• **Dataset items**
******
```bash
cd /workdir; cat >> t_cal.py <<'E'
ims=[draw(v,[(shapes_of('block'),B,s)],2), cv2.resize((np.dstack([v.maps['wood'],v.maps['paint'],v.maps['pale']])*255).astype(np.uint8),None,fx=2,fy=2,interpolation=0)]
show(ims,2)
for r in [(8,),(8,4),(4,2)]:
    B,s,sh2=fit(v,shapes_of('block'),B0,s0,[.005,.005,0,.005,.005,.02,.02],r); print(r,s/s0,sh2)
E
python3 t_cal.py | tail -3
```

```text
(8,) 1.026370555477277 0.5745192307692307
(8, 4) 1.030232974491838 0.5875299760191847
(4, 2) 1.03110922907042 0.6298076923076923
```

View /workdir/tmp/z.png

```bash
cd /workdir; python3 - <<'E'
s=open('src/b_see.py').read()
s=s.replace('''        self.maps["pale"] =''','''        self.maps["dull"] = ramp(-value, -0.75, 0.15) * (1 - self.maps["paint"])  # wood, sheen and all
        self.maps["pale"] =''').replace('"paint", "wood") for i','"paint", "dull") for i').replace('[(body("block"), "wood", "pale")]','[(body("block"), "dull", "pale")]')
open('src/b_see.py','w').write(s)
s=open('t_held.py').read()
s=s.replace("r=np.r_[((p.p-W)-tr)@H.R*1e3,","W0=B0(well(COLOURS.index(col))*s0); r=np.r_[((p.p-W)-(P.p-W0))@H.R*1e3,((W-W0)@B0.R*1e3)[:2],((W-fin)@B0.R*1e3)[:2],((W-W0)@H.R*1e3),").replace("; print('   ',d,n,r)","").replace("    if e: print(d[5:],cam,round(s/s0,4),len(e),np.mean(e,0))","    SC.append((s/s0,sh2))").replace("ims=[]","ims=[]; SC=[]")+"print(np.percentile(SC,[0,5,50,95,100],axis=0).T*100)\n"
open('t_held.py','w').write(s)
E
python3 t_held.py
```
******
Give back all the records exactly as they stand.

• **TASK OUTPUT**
```bash
cd /workdir; cat >> t_cal.py <<'E'
ims=[draw(v,[(shapes_of('block'),B,s)],2), cv2.resize((np.dstack([v.maps['wood'],v.maps['paint'],v.maps['pale']])*255).astype(np.uint8),None,fx=2,fy=2,interpolation=0)]
show(ims,2)
for r in [(8,),(8,4),(4,2)]:
    B,s,sh2=fit(v,shapes_of('block'),B0,s0,[.005,.005,0,.005,.005,.02,.02],r); print(r,s/s0,sh2)
E
python3 t_cal.py | tail -3
```

```text
(8,) 1.026370555477277 0.5745192307692307
(8, 4) 1.030232974491838 0.5875299760191847
(4, 2) 1.03110922907042 0.6298076923076923
```

View /workdir/tmp/z.png

```bash
cd /workdir; python3 - <<'E'
s=open('src/b_see.py').read()
s=s.replace('''        self.maps["pale"] =''','''        self.maps["dull"] = ramp(-value, -0.75, 0.15) * (1 - self.maps["paint"])  # wood, sheen and all
        self.maps["pale"] =''').replace('"paint", "wood") for i','"paint", "dull") for i').replace('[(body("block"), "wood", "pale")]','[(body("block"), "dull", "pale")]')
open('src/b_see.py','w').write(s)
s=open('t_held.py').read()
s=s.replace("r=np.r_[((p.p-W)-tr)@H.R*1e3,","W0=B0(well(COLOURS.index(col))*s0); r=np.r_[((p.p-W)-(P.p-W0))@H.R*1e3,((W-W0)@B0.R*1e3)[:2],((W-fin)@B0.R*1e3)[:2],((W-W0)@H.R*1e3),").replace("; print('   ',d,n,r)","").replace("    if e: print(d[5:],cam,round(s/s0,4),len(e),np.mean(e,0))","    SC.append((s/s0,sh2))").replace("ims=[]","ims=[]; SC=[]")+"print(np.percentile(SC,[0,5,50,95,100],axis=0).T*100)\n"
open('t_held.py','w').write(s)
E
python3 t_held.py
```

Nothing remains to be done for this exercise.